The best part of the football season, back before we knew about the fun of alcohol, was always switching over to Celebrity Deathmatch where we got to see the most current celebrity squabbles come to life in clay-mation. The best was this episode of breast implants as weapons. Let's get it on!
Before Tinder, MTV actually had some entertaining live Tinder action going on. This was moderately successful because Jenny McCarthy was a bombshell, but Chad Hardwick was doing that whole 'standup comedians should avoid acting' thing we love so much.

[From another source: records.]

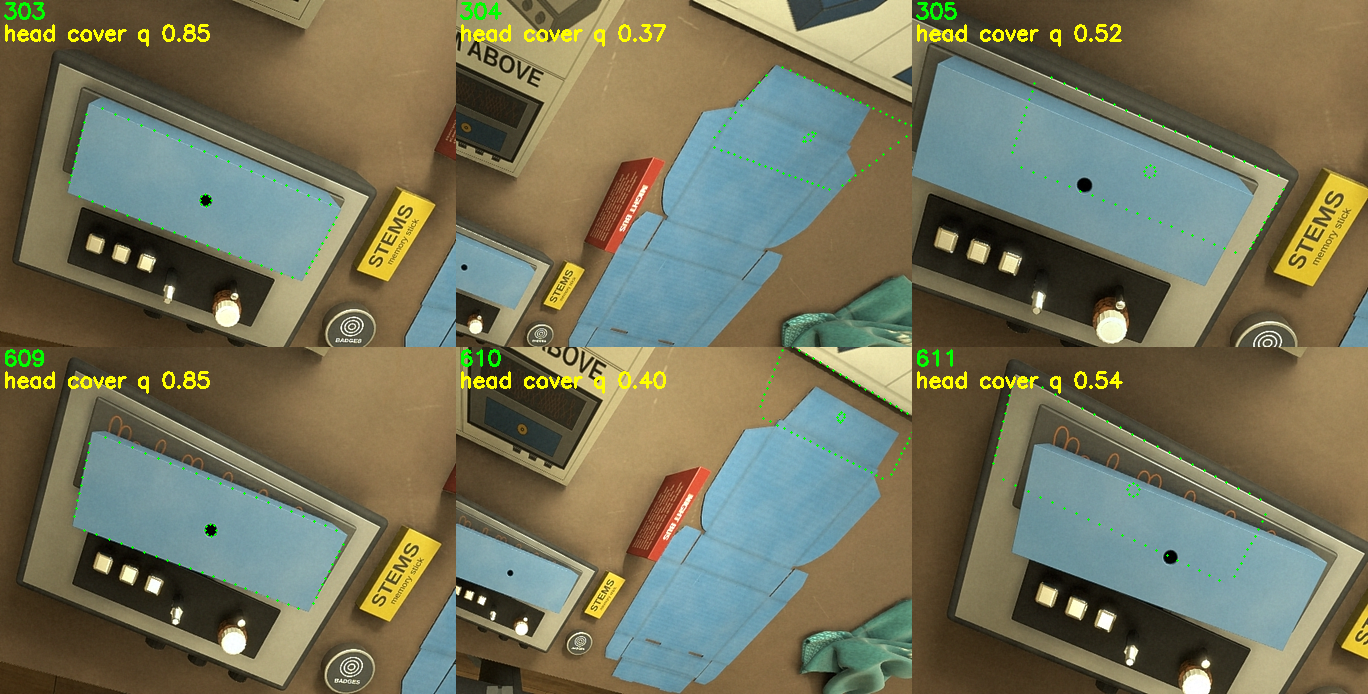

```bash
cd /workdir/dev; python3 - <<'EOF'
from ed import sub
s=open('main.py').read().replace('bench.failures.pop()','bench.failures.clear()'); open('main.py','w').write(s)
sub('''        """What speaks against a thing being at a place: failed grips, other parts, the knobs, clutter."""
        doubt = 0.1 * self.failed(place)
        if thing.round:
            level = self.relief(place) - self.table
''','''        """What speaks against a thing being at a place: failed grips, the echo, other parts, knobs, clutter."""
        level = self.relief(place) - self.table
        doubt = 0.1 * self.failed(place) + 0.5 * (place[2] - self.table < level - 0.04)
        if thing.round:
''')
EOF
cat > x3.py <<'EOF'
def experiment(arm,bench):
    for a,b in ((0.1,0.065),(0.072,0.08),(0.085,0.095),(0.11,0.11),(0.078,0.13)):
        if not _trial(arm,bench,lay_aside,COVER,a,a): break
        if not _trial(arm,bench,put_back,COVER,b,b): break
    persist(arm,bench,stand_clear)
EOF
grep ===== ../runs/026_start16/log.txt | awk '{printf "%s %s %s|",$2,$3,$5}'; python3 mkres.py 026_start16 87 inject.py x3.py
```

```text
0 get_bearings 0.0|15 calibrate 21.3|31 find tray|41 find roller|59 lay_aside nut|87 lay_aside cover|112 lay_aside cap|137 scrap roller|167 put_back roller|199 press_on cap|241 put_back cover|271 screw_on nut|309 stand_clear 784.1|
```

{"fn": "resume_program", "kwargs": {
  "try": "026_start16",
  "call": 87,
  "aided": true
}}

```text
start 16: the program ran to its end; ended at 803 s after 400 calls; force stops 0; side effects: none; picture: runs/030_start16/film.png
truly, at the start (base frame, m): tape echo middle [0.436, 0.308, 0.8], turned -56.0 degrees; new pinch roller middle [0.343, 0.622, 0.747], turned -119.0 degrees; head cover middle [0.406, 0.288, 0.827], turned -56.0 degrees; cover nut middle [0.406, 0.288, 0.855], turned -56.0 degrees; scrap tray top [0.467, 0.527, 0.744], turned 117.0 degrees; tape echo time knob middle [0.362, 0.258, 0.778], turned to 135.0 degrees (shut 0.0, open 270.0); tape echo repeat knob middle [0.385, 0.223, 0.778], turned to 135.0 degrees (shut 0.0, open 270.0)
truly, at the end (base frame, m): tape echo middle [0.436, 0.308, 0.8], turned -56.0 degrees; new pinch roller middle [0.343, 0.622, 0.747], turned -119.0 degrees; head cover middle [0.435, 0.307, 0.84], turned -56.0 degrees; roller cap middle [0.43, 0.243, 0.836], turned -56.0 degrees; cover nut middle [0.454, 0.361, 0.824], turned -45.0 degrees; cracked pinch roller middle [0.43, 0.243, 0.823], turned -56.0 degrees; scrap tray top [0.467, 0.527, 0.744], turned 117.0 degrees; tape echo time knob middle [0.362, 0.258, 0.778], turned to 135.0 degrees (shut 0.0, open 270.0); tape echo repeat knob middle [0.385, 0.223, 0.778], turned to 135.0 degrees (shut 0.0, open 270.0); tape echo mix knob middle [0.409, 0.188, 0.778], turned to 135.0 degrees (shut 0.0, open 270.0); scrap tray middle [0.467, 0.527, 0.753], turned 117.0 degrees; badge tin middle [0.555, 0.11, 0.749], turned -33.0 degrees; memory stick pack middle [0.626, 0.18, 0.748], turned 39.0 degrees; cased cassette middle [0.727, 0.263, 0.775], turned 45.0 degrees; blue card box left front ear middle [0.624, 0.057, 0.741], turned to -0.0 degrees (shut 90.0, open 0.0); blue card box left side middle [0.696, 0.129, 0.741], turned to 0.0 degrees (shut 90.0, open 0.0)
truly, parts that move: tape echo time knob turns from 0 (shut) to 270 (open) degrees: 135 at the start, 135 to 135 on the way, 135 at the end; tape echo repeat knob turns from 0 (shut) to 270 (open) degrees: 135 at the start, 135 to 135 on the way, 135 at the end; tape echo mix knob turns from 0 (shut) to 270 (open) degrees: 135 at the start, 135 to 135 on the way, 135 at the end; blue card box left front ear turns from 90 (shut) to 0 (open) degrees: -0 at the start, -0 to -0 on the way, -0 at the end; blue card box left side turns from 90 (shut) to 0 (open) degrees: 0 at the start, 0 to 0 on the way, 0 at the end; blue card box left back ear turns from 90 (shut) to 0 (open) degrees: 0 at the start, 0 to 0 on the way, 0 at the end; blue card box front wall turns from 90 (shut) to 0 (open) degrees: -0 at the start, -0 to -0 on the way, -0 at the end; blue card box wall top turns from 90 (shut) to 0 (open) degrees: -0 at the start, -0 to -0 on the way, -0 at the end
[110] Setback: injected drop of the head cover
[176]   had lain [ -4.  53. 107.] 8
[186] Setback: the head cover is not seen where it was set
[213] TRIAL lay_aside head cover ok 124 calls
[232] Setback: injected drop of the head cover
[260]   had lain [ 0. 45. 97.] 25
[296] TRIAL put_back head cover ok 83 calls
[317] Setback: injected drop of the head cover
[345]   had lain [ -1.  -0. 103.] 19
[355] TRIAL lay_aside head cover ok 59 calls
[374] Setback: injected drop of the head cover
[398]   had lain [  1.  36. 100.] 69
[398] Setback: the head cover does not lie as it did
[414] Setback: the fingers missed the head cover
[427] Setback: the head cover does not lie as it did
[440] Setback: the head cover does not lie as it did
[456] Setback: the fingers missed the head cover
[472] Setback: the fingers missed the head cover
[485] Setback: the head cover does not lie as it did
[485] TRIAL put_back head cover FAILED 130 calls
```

Once MTV started relying on music videos to sustain their shows, they relied a little too much on Carson Daly to stay alive. TRL brought on the hippest, most current pop stars, but mostly it was a giant music videos jerk off countdown.
Camp Anawanna, we hold you in our hearts. Something, something, something, it makes you want to fart. Best camp experience we never had, camping vicariously through our TVs and overprotective parents.
This pre-Temple Run game show had us sucked in, where color-coded teams battled to the death (almost). The show was made into an hour-long movie in 2016. Bet you didn't know that!
Whoa! The original brotherly threesome (suck it, Hanson) was the Lawrence brothers. Now the only family shows in recent years that accurately depicts our lives are Breaking Bad and Dexter.
Mr. Cooper was a lady's man, a star athlete turned teacher and a wisecracker. He was like Steve Harvey had a baby with Michael Jordan. Goddamn, we miss that stuff!
It was the first time we saw a girl who was better at basketball than us, and it was terrifying. Can't believe those kids were in high school for six seasons.
Midnight Society brought campfire ghost stories to life, and they also made our fear of clowns deathly practical.
Not many people remember this show, the one where the dorky white kid hangs out in the dark neighborhood. It was like Dangerous Minds meets Hang Time.